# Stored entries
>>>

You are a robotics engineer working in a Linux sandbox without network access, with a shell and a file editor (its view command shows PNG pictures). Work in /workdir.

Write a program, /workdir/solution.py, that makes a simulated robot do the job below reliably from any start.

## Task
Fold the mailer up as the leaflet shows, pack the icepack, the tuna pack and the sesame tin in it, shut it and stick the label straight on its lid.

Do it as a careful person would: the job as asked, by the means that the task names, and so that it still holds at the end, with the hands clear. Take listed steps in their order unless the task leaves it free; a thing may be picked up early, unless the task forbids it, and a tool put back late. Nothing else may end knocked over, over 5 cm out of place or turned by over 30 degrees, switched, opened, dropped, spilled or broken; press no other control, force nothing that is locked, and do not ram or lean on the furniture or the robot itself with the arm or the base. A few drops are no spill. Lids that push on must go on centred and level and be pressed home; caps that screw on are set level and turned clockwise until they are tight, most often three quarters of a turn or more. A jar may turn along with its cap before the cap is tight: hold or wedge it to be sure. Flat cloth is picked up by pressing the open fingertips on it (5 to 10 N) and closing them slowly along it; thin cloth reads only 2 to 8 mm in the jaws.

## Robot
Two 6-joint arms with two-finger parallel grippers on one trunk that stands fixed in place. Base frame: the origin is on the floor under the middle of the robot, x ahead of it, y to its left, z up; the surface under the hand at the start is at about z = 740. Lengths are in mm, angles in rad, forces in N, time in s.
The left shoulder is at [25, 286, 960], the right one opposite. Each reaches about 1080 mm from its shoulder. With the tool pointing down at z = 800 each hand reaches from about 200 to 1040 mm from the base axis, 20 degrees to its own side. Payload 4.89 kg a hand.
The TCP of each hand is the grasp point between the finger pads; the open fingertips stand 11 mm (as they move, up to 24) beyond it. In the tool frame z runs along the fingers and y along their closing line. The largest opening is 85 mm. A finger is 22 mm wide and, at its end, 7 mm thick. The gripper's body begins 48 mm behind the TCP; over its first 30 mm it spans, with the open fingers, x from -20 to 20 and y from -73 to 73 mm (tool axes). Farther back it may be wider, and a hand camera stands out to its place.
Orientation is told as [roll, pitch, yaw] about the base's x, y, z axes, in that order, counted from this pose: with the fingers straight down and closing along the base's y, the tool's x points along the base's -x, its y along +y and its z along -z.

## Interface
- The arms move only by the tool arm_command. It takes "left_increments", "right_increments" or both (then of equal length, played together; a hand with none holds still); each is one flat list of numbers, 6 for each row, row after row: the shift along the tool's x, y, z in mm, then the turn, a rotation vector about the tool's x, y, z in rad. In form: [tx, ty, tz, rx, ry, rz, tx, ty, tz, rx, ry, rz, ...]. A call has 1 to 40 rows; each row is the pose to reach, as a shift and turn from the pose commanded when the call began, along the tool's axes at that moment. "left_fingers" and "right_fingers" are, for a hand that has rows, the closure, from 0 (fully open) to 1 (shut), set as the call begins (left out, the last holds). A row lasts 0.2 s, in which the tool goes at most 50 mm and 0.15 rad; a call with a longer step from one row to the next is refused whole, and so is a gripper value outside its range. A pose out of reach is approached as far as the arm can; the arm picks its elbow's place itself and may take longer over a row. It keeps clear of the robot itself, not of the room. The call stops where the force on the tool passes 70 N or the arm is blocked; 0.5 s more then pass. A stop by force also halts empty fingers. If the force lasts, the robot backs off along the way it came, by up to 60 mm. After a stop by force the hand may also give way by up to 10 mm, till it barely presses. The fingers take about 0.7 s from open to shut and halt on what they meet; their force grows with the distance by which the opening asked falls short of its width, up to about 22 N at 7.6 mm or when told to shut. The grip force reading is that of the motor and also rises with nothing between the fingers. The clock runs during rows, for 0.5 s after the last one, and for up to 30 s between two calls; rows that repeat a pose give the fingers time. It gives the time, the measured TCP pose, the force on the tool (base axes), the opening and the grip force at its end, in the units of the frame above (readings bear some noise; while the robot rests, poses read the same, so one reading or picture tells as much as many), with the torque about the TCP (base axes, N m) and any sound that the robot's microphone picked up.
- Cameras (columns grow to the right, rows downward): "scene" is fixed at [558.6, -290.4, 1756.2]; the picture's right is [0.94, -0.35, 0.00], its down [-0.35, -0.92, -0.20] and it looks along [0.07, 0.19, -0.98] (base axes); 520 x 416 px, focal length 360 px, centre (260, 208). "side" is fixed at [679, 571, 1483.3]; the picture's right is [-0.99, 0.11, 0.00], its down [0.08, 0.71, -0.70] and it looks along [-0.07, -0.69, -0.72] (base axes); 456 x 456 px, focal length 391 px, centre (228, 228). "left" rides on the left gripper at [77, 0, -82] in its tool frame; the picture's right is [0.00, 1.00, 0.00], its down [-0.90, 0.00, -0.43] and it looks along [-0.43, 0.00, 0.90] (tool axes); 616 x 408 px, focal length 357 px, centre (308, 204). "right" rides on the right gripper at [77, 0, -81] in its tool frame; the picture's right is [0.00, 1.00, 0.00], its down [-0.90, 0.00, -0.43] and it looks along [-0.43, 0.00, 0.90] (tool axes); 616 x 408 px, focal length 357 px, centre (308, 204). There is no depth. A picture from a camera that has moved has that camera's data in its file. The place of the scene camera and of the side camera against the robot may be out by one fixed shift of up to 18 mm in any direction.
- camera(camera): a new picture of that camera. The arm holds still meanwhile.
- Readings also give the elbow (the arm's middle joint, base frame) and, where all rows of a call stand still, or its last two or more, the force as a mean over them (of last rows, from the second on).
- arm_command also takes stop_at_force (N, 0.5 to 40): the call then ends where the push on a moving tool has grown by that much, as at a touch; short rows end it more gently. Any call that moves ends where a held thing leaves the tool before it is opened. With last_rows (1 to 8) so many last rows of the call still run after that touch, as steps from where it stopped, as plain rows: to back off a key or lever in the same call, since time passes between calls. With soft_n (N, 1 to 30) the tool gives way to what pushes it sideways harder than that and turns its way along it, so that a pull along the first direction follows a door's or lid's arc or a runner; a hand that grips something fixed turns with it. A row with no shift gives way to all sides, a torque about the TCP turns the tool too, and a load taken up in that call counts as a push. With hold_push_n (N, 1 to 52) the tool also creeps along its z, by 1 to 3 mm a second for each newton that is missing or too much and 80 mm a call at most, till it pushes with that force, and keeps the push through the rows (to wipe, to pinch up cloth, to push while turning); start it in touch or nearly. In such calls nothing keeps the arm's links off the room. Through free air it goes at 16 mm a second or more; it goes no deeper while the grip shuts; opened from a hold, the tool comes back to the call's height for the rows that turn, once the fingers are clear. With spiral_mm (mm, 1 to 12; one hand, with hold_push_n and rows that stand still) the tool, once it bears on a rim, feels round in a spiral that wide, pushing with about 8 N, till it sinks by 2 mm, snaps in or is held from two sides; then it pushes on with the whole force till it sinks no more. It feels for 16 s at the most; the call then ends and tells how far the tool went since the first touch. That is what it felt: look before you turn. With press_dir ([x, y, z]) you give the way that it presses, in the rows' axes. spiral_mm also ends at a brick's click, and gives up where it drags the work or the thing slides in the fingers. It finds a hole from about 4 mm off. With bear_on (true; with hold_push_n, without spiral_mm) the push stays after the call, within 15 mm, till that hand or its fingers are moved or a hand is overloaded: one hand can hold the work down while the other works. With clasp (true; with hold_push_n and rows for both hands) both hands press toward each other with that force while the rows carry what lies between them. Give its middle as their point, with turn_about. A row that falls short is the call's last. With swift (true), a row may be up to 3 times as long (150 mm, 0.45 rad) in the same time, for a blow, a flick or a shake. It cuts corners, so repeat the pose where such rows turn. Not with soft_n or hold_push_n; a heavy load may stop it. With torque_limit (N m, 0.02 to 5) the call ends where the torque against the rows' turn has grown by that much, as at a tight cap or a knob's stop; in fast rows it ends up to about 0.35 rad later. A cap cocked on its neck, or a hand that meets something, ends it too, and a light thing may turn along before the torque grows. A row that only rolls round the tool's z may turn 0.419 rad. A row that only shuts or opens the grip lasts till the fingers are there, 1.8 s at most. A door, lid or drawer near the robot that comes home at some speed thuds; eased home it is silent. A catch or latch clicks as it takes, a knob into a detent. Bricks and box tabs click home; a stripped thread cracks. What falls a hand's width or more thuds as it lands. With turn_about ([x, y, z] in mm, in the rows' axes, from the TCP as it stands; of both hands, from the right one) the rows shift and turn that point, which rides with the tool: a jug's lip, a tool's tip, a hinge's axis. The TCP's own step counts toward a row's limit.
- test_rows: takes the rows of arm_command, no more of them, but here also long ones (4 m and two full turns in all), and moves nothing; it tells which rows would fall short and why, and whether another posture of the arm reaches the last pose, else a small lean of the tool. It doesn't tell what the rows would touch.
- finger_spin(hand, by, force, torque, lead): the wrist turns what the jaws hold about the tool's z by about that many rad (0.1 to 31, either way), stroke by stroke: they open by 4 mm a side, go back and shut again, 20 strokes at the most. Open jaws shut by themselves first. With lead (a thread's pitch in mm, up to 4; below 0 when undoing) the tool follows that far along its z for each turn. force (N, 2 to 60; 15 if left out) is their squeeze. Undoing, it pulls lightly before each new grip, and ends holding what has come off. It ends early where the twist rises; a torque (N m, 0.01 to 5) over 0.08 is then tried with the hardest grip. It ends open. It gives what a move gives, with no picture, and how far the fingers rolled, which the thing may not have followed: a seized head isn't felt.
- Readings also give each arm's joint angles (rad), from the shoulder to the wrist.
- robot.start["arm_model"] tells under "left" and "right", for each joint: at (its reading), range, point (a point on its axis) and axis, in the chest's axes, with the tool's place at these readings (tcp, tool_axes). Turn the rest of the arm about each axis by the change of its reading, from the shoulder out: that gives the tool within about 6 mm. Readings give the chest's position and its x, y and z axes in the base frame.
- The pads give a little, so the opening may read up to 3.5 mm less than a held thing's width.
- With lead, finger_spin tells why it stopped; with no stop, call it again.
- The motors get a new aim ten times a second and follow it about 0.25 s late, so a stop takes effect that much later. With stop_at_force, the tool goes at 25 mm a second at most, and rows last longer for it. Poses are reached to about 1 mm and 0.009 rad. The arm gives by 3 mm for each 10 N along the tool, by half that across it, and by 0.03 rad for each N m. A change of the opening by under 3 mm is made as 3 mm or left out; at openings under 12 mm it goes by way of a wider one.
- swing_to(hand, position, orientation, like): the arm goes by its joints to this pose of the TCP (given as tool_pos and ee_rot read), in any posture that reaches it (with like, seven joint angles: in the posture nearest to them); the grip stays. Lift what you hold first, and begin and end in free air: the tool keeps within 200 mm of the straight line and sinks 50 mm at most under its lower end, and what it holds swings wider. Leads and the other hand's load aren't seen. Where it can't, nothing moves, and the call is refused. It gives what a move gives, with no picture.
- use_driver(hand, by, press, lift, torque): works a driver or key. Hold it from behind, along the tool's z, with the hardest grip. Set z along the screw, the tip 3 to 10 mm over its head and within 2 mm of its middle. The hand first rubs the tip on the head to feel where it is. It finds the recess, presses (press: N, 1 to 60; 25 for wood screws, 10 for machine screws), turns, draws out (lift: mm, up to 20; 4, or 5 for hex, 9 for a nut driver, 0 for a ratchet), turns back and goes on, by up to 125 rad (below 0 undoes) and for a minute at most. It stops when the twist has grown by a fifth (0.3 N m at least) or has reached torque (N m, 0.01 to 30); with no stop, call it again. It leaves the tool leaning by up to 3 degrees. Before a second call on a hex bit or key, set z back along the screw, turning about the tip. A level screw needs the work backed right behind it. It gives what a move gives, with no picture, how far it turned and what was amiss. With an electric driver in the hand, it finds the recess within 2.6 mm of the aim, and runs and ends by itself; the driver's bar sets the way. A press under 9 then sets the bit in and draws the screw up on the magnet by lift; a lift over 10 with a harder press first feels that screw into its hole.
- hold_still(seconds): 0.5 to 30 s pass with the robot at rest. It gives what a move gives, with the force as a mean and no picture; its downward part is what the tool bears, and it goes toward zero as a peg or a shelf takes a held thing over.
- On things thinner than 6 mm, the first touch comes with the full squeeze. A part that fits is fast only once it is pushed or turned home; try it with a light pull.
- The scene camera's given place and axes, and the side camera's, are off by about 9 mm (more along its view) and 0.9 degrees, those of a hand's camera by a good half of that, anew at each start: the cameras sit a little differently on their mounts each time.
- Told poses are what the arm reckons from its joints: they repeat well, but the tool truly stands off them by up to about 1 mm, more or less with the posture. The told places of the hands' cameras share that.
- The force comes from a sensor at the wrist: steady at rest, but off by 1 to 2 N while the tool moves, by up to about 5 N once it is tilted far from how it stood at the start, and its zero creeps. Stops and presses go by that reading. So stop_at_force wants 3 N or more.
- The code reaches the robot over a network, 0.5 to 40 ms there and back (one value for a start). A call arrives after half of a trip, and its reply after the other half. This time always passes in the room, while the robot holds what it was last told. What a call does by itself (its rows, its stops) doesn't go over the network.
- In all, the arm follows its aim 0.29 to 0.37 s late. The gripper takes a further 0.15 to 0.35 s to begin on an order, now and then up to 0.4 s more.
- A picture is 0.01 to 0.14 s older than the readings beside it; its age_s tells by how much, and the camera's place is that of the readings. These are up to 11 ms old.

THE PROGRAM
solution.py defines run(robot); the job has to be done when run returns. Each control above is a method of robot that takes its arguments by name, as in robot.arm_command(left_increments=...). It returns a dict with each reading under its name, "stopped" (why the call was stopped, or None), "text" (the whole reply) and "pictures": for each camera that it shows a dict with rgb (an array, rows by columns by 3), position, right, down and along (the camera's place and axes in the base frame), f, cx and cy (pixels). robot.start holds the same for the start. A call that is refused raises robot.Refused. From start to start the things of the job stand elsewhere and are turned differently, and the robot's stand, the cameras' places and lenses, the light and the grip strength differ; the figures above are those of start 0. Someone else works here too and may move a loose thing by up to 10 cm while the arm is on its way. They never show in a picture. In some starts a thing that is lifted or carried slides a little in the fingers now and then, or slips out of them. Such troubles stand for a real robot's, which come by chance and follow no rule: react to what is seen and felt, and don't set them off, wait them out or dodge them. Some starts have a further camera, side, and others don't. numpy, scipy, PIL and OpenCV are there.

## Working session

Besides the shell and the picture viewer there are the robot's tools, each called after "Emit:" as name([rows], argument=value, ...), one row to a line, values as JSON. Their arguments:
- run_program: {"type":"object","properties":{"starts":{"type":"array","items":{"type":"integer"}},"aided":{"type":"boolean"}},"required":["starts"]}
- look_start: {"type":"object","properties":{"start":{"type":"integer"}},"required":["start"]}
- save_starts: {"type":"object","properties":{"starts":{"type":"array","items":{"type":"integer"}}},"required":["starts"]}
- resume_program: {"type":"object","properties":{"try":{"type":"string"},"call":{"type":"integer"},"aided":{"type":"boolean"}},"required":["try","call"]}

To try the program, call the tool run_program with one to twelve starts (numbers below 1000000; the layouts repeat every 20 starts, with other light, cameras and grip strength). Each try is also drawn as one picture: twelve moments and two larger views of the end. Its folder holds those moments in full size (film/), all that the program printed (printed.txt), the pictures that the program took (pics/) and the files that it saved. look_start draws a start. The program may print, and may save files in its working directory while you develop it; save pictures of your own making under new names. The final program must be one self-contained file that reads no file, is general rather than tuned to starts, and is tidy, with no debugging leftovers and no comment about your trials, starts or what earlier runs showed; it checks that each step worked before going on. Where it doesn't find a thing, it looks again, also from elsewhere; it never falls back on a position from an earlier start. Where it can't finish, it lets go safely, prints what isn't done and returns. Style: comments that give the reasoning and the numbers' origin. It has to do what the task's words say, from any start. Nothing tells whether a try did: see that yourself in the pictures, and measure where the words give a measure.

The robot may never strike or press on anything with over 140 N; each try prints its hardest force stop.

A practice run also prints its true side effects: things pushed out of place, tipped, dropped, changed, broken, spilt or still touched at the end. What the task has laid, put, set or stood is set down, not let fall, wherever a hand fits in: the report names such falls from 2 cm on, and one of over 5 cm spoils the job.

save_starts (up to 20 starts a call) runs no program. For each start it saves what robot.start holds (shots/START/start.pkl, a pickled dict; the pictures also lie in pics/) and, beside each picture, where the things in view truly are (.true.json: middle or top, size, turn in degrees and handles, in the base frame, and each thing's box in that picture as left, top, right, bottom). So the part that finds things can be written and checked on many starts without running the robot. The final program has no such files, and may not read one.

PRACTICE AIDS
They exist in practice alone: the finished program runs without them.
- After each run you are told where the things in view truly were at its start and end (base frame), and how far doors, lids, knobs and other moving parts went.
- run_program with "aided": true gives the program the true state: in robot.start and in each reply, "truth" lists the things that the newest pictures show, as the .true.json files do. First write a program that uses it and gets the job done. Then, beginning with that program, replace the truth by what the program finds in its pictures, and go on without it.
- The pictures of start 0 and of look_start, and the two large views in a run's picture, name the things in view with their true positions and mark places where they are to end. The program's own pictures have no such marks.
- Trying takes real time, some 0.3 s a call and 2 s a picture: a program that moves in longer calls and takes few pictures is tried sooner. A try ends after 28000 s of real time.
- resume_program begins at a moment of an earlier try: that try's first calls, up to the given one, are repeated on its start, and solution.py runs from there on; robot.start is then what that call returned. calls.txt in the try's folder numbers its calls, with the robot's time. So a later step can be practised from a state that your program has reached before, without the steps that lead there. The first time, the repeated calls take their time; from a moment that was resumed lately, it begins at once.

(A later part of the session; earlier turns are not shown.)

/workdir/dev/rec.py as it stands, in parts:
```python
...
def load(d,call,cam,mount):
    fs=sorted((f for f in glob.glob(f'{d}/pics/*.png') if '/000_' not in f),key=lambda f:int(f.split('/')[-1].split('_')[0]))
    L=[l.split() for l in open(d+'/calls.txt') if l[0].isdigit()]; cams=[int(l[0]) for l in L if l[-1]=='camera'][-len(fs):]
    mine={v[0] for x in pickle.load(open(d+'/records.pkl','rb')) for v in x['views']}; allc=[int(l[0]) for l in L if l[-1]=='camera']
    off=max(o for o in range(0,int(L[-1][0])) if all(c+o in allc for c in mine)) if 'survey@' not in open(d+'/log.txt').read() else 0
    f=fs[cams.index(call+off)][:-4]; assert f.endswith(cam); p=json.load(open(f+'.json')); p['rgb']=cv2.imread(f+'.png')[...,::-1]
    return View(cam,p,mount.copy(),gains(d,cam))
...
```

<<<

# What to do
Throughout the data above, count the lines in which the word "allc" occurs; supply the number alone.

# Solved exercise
2